Приведу вам, друзья мои, пример. Если вы хотите вести молодого человека по правильному образовательному пути, то остерегайтесь нарушать его наивное, доверчивое, личное и непосредственное отношение к природе, пусть и лес, и скалы, и буря, и коршун, каждый отдельный цветок и мотылек, и лужайка, и горный склон разговаривают с ним на своем языке: в них, как в перечисленных разбросанных отблесках и отражениях, в пестром потоке сменяющихся явлений, пусть узнает он себя. Таким образом он бессознательно ощутит метафизическое единство всех вещей на великом примере природы и в то же время обретет успокоение перед лицом его вечного постоянства и необходимости. Но многим ли молодым людям дозволено вырасти в столь близких, почти личных отношениях к природе. Большинству приходится рано познать истину – как подчинить себе природу. Тогда приходит конец прежней наивной метафизике: физиология растений и животных, геология, нерганическая химия вырабатывает в своих учениках иной измененный взгляд на природу. То, что утрачивается из-за этой новой навязанной точкой зрения, не просто поэтическая фантасмогория, но инстинктивное, истинное, единственное понимание природы; на его место заступают теперь благоразумные расчеты и желание перехитрить природу. Таким образом, истинно образованному человеку предоставлено неоценимое благо – безо всякой ломкости остаться верным созерцательным инстинктам своего детства и тем самым достичь спокойствия, единства, общей связи и гармонии, т. е. всего того, чего даже не может подозревать тот, кто взращен для житейской борьбы.

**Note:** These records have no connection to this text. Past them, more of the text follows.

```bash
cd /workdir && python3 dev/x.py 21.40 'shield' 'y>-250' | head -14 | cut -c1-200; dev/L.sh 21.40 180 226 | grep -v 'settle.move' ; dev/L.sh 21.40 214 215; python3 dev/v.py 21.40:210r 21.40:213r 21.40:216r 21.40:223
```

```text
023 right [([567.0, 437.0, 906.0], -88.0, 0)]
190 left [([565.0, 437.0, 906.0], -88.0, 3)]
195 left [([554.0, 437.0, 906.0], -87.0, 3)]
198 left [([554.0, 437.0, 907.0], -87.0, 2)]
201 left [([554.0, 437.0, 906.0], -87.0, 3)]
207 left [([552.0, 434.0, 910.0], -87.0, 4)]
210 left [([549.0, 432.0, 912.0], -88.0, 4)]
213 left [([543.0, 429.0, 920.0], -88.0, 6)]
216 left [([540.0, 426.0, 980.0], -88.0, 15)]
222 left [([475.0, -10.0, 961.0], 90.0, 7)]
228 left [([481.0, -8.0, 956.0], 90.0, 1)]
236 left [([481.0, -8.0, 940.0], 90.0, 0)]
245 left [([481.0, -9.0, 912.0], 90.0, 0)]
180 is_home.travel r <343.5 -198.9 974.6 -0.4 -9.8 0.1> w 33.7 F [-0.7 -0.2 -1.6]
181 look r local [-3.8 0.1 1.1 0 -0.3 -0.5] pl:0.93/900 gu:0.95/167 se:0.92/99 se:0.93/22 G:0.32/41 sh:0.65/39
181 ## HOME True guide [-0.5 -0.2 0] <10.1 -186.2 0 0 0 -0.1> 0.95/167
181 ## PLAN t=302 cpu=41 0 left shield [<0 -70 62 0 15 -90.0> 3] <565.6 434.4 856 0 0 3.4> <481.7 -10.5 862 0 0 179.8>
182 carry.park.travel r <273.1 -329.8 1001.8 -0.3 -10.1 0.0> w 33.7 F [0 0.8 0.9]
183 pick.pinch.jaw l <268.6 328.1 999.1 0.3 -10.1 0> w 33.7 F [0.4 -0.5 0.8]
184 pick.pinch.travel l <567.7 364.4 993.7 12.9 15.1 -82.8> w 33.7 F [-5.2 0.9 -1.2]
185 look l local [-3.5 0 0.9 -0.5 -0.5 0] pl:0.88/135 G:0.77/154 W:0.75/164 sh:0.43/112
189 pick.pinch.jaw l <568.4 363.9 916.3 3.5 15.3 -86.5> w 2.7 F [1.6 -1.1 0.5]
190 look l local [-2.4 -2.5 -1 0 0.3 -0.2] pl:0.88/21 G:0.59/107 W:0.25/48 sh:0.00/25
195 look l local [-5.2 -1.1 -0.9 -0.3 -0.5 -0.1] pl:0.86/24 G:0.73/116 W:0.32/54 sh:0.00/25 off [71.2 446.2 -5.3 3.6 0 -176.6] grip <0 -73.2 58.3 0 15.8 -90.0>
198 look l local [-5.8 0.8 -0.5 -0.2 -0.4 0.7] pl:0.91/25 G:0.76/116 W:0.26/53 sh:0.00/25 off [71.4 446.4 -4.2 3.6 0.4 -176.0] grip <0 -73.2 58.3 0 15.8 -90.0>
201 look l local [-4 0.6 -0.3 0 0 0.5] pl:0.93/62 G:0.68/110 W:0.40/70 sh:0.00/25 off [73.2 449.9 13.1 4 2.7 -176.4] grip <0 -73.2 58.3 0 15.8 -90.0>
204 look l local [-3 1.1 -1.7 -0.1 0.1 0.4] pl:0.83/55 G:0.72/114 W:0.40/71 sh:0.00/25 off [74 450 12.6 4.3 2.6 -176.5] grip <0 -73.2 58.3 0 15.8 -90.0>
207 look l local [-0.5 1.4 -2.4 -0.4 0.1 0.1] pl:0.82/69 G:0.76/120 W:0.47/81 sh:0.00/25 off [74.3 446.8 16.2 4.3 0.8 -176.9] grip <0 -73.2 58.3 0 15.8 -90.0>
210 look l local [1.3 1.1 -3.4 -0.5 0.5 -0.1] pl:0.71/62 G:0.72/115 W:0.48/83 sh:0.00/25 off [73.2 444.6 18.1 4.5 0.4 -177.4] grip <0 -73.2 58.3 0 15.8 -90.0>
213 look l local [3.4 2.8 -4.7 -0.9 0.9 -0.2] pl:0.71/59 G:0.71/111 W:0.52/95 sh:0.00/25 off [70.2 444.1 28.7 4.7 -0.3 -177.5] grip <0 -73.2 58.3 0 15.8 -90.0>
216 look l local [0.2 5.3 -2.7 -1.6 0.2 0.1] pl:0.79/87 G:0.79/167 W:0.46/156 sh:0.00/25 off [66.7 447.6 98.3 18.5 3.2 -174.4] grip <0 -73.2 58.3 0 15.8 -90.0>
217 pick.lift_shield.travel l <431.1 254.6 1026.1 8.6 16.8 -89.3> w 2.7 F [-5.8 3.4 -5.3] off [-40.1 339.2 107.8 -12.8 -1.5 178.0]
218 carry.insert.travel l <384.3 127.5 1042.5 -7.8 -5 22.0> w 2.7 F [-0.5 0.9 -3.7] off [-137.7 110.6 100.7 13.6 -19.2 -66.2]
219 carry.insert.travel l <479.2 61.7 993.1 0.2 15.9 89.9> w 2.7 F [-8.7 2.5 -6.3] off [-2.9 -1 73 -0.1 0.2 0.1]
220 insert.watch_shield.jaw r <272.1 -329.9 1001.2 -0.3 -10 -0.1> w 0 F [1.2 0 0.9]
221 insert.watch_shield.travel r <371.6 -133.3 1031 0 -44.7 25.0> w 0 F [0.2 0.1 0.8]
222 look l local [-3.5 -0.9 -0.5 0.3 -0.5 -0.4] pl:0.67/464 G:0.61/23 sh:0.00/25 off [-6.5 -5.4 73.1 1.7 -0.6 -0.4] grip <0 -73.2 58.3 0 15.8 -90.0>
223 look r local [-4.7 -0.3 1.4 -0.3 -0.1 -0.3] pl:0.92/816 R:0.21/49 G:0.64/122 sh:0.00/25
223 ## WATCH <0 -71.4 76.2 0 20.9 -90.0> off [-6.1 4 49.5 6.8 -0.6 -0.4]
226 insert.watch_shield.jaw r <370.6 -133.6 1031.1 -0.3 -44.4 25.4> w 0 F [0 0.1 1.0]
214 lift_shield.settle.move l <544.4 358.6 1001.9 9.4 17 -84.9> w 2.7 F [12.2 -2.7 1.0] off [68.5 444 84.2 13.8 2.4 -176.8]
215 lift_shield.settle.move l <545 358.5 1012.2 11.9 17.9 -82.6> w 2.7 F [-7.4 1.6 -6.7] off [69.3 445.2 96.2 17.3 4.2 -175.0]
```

Но не думайте все же, друзья, что я хочу умолить достоинство наших реальных училищ и высших городских школ; я чту места, где учат основательно считать, где усваивают разговорные языки, серьезно относится к географии вооружаются изумительными сведениями естествознания. Я готов так же охотно допустить, что юноши, получившие образование в наших лучших реальных школах, имеют полное право на все притязания, заявляемые окончившими гимназистами, и, очевидно, недалеко уже время когда людям с такой подготовкой так же неограниченно откроют двери университетов и доступ к государственным должностям, как это до сих пор делали лишь по отношению к питомцам гимназии – заметьте, к питомцам современной гимназии. Но я не могу в заключение удержаться от следующего горестного добавления: если верно, что реальная школа и гимназии в общем так единодушны по своим настоящим целям и, уклоняясь друг от друга лишь в тонкостях, могут рассчитывать на полное равноправие перед форумом государства, то, значит, у окончательно отсутствует одна разновидность воспитательных учреждений – разновидность образовательного учреждения! Это менее всего упрек по адресу реальных училищ, которые до сих пор столь же успешно, как и честно, преследовали более низменные, но в высшей степени необходимые тенденции. Но гораздо менее честно и гораздо менее успешно ведется дело в гимназии; ибо здесь живо еще какое-то инстинктивное чувство стыда, неосознанного признания, что учреждение его в целом позорно деградировало и что звучным образовательным лозунгом мудрых учителей-апологетов противоречит варварски пустынная и бесплодная действительность. Итак, образовательных учреждений не существует! А там, где еще пытаются подделаться под них, царит еще большая безнадежность, захудалость и недовольство, чем у очагов так называемого реализма! Заметьте к стати, друзья мои, как грубы и неосведомлены должны быть учительские круги, которые могли в такой степени перетолковать строго философские термины реальный и реализм, чтобы почуять под ними противоположность между материей и духом и истолковать реализм как направление по назначению к действительности и господству над ней.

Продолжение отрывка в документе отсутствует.